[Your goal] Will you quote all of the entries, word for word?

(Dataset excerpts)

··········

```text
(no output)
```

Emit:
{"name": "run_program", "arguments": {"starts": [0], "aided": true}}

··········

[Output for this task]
```text
(no output)
```

Emit:
{"name": "run_program", "arguments": {"starts": [0], "aided": true}}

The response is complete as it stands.